One tablet to be taken orally once daily.
Patients hypersensitive to any of the components of the formulation.
This product should not be administered to patients with creatinine clearance < 50 ml/min. Lactic acidosis and severe hepatomegaly with steatosis, Immune reconstitution syndrome have been reported with nucleoside analogues. Redistribution of body fat have been reported. Severe acute exacerbations of hepatitis B have been reported in patients who are co-infected with Hepatitis B virus and HIV and have discontinued Lamivudine or Tenofovir DF. Combination of Didanosine and Tenofovir DF is not recommended for initial therapy, early virologic failure, rapid selection of resistant mutations, and potential for non-response. Concurrent use of nephrotoxic drug therapy may increase risk of renal impairment. Decrease in bone mineral density and osteomalacia have been reported with Tenofovir therapy. Patients with HIV/HCV co-infection receiving combination antiretroviral therapy, Interferon Alfa and Ribavirin are at risk of hepatic decompensation.

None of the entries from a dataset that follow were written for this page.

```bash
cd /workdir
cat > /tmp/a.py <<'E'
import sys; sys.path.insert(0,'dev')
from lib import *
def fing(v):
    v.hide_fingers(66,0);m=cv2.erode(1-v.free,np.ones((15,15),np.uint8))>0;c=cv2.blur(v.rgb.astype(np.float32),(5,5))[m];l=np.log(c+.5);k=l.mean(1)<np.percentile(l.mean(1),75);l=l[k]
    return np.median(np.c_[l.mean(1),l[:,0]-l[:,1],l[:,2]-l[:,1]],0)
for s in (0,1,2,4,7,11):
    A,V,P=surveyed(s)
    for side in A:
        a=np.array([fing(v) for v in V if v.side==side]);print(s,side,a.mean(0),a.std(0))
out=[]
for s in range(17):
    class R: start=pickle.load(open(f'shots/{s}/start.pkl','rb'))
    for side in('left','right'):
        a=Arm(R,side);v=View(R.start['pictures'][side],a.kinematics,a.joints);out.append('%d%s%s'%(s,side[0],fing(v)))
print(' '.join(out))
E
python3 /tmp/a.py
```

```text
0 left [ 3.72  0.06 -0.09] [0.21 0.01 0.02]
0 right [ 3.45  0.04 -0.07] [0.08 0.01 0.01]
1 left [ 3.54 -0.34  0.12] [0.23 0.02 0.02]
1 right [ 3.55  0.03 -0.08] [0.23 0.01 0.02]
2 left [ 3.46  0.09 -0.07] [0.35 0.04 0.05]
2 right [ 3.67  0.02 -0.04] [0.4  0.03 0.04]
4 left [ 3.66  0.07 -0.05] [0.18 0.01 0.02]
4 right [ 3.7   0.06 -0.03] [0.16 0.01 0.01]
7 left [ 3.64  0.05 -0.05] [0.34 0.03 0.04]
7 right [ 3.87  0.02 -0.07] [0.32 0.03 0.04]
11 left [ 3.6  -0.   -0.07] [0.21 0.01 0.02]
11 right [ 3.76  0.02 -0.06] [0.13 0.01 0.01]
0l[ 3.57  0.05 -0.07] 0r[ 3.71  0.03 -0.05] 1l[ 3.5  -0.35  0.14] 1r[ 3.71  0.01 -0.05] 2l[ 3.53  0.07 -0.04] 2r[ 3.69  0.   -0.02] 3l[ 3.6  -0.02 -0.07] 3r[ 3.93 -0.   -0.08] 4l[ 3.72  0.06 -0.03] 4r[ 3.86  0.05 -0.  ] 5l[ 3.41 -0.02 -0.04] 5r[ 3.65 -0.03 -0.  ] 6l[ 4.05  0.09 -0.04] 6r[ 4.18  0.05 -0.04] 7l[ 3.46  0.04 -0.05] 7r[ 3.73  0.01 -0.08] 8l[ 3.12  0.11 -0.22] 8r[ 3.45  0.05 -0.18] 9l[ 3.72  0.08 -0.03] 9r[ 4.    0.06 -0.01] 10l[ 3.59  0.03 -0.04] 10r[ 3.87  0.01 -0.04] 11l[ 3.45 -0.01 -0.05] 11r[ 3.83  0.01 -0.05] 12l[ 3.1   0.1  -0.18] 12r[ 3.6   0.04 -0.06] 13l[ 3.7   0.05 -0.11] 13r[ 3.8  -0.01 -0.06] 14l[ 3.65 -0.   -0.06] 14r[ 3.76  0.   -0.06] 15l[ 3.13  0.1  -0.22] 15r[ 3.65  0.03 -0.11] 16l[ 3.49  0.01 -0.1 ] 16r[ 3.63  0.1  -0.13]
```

Use of Lamivudine in combination with Zalcitabine is not recommended. Concurrent administration of Lamivudine with drugs associated with pancreatitis (e.g., Alcohol, Didanosine, IV Pentamidine, Sulfonamides) or with drugs associated with peripheral neuropathy (e.g., Dapsone, Didanosine, Isoniazid, Stavudine, Zalcitabine) should be avoided or use with caution. Coadministration of Tenofovir DF and Didanosine should be undertaken with caution, and patients receiving this combination should be monitored closely for Didanosine associated adverse events. Patients receiving Atazanavir or Lopinavir / Ritonavir and Tenofovir DF should be monitored for Tenofovir associated adverse events. Tenofovir DF should be discontinued in patients who develop Tenofovir associated adverse events. Atazanavir without Ritonavir should not be co-administered with this product.
Mothers should be instructed not to breast feed if they are receiving this product.
Adverse reactions of Lamivudine include headache, malaise, fatigue, nausea, vomiting, diarrhea, anorexia, abdominal pain, abdominal cramps and dyspepsia, peripheral neuropathy, dizziness, insomnia, arthralgia, myalgia, depressive disorders. Common Adverse reactions associated with Tenofovir DF include asthenia, nausea, vomiting, and diarrhea. Less common Adverse reactions are hepatotoxicity including lactic acidosis, abdominal pain, anorexia, flatulence, allergic reaction, dyspnoea, Fanconi’s syndrome, hypophosphatemia, pancreatitis, proximal tubulopathy, renal insufficiency or renal failure and acute tubular necrosis.
Treatment of overdose should consist of general supportive measures, including monitoring of vital signs and observation of the patient's clinical status. Administration of activated charcoal may be used. There is no specific antidote for overdose with this product.
Store at a temperature not exceeding 30?C, protect from moisture.
30 tablets in a HDPE bottle. For further information, please consult the full prescribing information.